The flames of his grill grow higher. "I'm thinking about Venice, because I'd like to go there."
Looking UpwardMerkado is up and running. On the one-week anniversary, a rainy weekend night, customers order mussels and martinis, it's two-deep at the bar, and the wait is an hour. In the kitchen, the glow of the opening has worn off. The repetition of cooking the same thing over and over has begun.
Miguel's effort to drum up catering gigs on the side has paid off: A job comes in for a bridal shower for 40 in Maryland. He designs the menu -- petite filet mignon sandwiches and shrimp with tomatillo sauce, for starters -- shops for all the groceries, and in one brutal all-nighter after getting off from Merkado, prepares everything in his postage stamp-sized kitchen at home and delivers the food in a pouring rain the next morning.

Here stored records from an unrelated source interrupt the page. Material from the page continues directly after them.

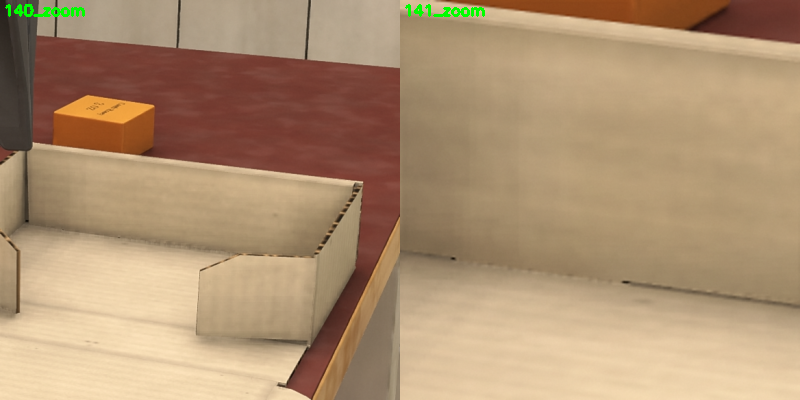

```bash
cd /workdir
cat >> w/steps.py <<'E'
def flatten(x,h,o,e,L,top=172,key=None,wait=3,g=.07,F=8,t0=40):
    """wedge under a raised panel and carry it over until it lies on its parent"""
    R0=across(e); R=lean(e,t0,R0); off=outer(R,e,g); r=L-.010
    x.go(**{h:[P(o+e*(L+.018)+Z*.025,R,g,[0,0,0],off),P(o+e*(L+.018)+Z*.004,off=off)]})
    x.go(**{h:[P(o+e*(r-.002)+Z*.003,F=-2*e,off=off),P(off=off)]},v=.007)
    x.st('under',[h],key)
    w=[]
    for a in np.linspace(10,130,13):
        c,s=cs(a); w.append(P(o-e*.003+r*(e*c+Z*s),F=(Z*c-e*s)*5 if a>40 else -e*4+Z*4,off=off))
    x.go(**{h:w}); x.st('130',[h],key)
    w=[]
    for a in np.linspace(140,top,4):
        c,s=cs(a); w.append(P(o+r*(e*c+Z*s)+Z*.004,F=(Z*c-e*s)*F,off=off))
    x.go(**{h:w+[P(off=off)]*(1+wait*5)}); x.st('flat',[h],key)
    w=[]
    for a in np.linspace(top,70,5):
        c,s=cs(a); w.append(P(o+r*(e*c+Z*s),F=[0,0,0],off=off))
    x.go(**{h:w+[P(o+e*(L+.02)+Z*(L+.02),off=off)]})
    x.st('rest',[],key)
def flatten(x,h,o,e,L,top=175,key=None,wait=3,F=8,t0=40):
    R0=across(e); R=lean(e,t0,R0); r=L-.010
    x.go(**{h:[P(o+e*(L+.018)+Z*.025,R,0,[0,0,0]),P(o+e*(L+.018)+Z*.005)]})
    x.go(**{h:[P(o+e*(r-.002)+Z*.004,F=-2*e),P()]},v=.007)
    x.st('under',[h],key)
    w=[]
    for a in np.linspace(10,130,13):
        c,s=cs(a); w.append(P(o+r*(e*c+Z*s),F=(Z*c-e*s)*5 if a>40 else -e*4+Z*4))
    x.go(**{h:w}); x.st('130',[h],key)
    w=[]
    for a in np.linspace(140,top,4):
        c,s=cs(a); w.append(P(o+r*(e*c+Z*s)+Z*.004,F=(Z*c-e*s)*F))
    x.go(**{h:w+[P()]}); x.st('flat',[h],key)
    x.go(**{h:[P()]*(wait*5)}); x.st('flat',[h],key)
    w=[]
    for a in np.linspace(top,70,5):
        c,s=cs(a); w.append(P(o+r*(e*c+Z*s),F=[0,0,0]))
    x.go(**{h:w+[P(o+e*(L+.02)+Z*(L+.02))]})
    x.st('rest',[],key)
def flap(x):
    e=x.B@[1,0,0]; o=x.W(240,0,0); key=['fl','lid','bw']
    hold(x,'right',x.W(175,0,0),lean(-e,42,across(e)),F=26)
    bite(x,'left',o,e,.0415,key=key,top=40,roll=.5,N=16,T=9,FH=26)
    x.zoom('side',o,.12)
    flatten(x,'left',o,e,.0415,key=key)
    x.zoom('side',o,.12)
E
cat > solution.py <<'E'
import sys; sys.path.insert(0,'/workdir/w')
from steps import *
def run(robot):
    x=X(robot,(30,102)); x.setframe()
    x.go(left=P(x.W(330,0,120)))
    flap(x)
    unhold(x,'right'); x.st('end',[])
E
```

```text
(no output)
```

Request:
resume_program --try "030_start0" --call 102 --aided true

"I need something on the side so I'm not just making somebody else rich," he says. He dreams of opening his own restaurant in Southeast, with good food and nice service. "People need to be respected and pampered," Miguel says. Last year, he took his fiancee to the chic Ceiba downtown for her birthday. Sitting in the suede chair, spending a half-week's wages on one dinner, he enjoyed himself fully. "Oh, no question, it was wonderful," he says.
Back at Merkado, the heat of the grill blasts him. Moises the dishwasher had his first day off and slept 22 hours. Now he's at the far end of the kitchen, delicately trimming a container of bright green things. " Como se llaman ?" Moises asks a sous-chef.
She turns to him and carefully enunciates: "Snow peas."
Two young new dishwashers have joined the crew, Ermis and Geraldo. Geraldo, who wears an FBI cap flipped backward and has a mouth of silver teeth, is covered in piquillo slop and empanada detritus. Joel shows him how to prep squid, saying in Spanish, "Watch what I'm doing. That way you won't have to stay a dishwasher forever."
Before the dinner rush, Joel dishes up two plates of chicken and rice and calls to Miguel, "Ask the kids, they are hungry in there?"
Miguel looks back toward Ermis and Geraldo in the dishwashing room. He smiles. "They hungry."
When the last of the orders are in at 11:30, Miguel and Joel step out into the alley for a smoke. They squat to relieve their knees. Their skin glistens from grease. They are damp with sweat. Above them are new lofts, glass and steel. "Just look at the way they got 'em all hooked up." Miguel says.
"Sweet," Joel says.
Back in the kitchen, everything has to be broken down. Cleaned. Hosed. Scrubbed. Taken apart. Washed. Dried. Put back.
The owner orders a rare steak, and he sits with a glass of wine. A manager joins him and then Chef. A bottle of red wine is brought to the table, and soon the creators of Merkado Kitchen are toasting their victory after months of work and sacrifice.
Miguel is standing on top of the grill, pulling down the stainless steel backsplash for washing. Sticking out of his pocket is his first week's paycheck: $596.75, including overtime.
Joel yells for the crew to hurry it up. "Let's try to break a record," he says. "I got 12 missed calls on my phone. Let's try to maintain a social life here."
Miguel gets home by 1:30. His fiancee and son are asleep. He goes out to the balcony. Their condo in Anacostia sits high on a ridge facing west, offering a poor man a millionaire's view. "My hideout," Miguel says. "This is the place I rest my head." He picks up his telescope and observes his city below: the Washington Monument, the Washington National Cathedral and somewhere in the field of lights, Merkado Kitchen.